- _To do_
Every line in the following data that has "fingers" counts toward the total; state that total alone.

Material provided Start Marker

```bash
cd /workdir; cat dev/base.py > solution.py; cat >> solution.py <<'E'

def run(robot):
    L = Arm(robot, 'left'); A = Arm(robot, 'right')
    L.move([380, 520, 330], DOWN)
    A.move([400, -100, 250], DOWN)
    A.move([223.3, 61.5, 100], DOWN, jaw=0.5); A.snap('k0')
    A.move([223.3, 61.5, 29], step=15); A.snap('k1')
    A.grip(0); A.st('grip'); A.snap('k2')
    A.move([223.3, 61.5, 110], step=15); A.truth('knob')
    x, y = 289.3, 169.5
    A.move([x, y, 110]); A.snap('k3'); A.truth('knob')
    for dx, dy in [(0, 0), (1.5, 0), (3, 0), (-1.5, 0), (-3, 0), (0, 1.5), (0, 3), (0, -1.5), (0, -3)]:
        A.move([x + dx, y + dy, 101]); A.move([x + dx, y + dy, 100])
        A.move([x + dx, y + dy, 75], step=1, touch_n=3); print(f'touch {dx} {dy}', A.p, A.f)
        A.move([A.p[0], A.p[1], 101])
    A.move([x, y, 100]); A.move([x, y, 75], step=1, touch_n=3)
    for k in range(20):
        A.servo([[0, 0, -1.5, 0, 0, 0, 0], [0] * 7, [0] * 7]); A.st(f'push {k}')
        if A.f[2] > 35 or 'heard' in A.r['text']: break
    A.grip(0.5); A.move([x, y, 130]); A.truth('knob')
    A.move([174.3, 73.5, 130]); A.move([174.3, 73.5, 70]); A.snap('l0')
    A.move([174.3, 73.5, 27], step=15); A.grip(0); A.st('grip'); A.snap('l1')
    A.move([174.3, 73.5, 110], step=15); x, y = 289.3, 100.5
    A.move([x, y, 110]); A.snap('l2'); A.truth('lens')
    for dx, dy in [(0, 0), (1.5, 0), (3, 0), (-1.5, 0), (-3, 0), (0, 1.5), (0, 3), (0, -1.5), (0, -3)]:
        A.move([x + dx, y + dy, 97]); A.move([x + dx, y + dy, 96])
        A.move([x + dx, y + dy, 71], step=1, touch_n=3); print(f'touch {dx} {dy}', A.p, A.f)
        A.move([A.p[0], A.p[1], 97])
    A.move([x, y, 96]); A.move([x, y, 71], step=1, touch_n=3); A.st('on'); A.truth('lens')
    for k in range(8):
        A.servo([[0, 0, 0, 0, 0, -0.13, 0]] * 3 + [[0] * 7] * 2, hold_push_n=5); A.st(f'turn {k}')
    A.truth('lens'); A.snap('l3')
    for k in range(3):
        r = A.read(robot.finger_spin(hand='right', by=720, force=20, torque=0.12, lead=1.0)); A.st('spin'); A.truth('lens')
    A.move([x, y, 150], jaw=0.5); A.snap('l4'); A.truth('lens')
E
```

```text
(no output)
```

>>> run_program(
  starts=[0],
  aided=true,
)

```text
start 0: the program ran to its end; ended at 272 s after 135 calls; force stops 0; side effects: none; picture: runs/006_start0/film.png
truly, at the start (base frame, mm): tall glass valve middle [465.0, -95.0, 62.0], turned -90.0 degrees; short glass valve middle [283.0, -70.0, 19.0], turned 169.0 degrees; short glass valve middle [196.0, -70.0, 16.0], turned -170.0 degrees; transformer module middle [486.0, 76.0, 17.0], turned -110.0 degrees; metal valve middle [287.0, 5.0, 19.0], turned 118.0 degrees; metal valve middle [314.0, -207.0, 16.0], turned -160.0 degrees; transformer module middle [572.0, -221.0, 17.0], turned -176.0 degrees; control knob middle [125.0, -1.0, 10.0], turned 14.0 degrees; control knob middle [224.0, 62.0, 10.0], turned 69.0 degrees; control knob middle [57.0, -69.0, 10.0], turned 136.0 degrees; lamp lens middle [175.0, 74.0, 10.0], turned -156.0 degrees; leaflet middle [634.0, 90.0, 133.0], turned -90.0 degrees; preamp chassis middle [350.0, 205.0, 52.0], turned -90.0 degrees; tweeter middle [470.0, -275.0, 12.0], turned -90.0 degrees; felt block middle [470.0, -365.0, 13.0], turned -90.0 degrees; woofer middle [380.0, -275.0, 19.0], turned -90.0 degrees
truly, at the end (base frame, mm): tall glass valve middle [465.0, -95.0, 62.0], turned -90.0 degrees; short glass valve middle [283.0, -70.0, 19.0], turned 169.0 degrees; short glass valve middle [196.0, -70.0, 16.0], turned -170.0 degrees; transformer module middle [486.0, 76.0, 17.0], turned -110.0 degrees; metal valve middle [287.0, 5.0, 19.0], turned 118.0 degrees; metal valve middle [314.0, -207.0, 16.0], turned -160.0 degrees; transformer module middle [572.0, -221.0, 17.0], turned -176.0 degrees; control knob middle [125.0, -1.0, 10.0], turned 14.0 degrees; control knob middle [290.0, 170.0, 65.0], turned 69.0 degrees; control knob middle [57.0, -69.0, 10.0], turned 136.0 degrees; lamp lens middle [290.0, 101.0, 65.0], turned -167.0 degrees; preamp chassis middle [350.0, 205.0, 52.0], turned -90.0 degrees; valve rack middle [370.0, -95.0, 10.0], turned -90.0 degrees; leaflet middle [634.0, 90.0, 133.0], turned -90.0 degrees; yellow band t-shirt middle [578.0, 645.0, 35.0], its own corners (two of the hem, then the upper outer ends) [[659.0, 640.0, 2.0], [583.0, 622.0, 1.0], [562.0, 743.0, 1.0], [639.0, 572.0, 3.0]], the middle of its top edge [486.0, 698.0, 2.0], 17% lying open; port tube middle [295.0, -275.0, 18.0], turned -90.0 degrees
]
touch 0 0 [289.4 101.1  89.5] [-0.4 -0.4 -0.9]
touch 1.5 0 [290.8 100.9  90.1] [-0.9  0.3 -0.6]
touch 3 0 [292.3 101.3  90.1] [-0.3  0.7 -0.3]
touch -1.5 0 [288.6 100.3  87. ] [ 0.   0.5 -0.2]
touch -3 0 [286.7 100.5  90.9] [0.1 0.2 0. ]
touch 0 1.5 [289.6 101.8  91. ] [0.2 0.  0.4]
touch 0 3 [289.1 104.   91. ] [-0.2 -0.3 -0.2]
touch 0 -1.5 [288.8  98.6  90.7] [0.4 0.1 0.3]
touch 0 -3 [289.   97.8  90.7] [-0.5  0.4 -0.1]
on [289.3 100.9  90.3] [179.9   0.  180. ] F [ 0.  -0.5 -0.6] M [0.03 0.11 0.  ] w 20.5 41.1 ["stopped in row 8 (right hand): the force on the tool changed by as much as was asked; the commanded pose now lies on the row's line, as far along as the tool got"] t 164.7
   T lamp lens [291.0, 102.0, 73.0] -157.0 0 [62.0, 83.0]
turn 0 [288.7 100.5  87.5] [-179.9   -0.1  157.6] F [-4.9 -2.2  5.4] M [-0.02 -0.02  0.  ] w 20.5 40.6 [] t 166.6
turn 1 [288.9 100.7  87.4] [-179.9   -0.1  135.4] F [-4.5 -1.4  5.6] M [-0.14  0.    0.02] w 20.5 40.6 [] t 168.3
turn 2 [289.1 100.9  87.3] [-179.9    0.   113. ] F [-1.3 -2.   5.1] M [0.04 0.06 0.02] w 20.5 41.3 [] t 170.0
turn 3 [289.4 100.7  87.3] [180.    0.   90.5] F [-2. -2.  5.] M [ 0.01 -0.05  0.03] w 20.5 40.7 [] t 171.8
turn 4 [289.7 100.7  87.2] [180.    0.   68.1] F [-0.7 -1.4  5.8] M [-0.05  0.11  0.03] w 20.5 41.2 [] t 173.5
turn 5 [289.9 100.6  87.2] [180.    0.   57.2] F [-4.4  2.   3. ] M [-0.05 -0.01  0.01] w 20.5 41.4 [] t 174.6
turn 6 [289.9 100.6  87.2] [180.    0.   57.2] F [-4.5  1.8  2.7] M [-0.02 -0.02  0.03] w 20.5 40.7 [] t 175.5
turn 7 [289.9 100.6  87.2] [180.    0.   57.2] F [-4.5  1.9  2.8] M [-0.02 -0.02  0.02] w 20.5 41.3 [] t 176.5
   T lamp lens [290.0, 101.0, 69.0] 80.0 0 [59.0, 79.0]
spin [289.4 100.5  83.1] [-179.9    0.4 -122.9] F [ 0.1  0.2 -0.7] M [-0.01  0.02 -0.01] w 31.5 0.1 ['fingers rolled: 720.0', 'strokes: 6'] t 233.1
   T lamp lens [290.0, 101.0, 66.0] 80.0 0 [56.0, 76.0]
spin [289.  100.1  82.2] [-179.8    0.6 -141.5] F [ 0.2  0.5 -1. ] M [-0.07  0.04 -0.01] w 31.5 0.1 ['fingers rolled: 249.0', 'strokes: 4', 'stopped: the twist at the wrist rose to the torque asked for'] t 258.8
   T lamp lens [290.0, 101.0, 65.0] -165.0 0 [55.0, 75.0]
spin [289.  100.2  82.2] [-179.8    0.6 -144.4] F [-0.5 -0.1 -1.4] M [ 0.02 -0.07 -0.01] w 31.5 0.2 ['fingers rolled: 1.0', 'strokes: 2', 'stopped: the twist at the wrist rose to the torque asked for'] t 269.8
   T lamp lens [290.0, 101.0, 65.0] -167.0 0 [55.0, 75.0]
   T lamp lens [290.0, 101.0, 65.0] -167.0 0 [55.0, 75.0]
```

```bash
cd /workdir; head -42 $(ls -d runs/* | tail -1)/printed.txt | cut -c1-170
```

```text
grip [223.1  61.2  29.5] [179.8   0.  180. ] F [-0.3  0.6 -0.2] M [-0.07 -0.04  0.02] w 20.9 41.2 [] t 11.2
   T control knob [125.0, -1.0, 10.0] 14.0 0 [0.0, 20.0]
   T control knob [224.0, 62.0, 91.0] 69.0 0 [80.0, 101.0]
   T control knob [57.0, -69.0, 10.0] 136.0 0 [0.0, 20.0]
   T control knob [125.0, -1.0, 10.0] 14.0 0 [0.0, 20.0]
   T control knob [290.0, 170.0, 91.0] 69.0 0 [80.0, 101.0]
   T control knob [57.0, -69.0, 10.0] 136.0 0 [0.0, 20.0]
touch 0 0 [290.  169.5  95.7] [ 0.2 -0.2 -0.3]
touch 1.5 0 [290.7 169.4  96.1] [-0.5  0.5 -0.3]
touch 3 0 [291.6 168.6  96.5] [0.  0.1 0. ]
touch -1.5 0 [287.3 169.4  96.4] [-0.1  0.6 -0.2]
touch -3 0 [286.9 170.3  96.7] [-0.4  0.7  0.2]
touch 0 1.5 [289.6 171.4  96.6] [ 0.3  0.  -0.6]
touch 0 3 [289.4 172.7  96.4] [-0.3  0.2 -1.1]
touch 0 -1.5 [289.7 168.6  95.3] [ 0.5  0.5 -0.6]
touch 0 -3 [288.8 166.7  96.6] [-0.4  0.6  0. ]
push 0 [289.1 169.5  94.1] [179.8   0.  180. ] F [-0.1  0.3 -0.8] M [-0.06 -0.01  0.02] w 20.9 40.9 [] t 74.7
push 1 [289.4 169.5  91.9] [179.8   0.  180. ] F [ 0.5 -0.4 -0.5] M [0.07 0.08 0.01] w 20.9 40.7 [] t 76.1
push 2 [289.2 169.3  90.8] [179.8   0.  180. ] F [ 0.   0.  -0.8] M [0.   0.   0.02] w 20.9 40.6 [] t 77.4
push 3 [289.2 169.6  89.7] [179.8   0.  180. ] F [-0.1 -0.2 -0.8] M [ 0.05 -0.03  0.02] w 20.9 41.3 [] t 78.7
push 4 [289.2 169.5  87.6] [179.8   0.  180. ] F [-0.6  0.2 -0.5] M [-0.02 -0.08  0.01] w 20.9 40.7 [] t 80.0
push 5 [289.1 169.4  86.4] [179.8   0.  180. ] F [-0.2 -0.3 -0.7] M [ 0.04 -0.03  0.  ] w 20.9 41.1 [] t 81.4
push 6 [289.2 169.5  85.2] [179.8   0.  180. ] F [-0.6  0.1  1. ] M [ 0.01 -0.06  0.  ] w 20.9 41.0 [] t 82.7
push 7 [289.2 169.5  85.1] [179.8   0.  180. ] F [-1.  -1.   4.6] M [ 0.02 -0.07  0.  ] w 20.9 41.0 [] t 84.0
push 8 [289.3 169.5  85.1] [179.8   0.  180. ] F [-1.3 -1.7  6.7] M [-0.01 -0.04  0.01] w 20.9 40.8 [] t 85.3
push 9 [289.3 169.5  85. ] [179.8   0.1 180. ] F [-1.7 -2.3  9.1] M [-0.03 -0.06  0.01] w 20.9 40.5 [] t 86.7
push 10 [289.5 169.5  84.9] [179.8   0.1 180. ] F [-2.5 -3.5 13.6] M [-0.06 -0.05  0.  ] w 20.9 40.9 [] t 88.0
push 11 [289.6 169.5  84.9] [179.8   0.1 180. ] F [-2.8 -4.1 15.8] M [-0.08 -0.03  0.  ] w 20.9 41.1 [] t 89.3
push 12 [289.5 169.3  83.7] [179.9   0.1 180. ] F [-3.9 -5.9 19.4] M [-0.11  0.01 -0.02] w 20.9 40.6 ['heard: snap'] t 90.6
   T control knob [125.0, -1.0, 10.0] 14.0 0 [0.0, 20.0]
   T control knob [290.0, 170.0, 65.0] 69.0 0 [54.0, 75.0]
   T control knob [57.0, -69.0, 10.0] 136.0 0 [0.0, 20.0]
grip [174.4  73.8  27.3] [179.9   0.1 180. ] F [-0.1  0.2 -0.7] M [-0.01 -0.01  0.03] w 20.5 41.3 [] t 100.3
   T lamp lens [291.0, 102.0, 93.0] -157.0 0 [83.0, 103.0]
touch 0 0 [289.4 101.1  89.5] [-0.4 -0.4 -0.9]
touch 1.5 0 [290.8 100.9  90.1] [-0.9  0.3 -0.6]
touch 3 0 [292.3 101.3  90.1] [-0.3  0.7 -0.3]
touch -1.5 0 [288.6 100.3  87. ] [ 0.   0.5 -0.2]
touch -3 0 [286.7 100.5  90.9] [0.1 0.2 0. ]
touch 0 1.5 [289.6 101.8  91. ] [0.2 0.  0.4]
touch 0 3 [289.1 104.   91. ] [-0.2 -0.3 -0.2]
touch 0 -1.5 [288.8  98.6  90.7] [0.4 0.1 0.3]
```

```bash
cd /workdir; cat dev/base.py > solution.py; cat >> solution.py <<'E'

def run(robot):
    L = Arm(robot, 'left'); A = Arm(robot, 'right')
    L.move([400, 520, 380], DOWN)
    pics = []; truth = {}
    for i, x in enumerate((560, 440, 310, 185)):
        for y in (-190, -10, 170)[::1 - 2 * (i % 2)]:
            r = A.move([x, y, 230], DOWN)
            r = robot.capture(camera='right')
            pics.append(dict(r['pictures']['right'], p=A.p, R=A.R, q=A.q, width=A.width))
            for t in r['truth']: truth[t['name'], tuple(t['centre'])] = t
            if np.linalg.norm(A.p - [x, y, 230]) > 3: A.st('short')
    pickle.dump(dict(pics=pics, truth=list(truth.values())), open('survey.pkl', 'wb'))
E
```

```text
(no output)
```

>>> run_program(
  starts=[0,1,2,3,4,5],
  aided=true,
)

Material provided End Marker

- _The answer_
3